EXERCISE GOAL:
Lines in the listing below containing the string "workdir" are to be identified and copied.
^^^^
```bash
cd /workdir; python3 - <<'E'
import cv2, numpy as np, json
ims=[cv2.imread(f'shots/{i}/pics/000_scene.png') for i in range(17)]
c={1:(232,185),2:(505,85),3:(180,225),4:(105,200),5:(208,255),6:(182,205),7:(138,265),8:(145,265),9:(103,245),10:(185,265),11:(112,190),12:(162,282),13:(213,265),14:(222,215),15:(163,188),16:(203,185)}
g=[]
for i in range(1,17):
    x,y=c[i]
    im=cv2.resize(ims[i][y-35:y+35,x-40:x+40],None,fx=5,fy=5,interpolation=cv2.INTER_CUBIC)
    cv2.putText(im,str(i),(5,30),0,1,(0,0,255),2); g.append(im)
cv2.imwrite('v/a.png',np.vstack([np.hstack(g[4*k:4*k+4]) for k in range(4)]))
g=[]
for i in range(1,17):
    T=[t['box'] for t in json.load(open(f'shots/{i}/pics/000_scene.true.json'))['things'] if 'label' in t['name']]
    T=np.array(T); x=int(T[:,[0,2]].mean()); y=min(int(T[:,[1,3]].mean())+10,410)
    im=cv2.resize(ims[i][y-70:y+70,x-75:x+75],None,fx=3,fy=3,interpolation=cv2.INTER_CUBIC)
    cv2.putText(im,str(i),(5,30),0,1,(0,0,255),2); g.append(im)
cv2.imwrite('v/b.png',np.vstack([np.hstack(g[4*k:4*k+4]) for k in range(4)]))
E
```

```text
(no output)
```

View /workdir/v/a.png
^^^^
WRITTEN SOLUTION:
cd /workdir; python3 - <<'E'
View /workdir/v/a.png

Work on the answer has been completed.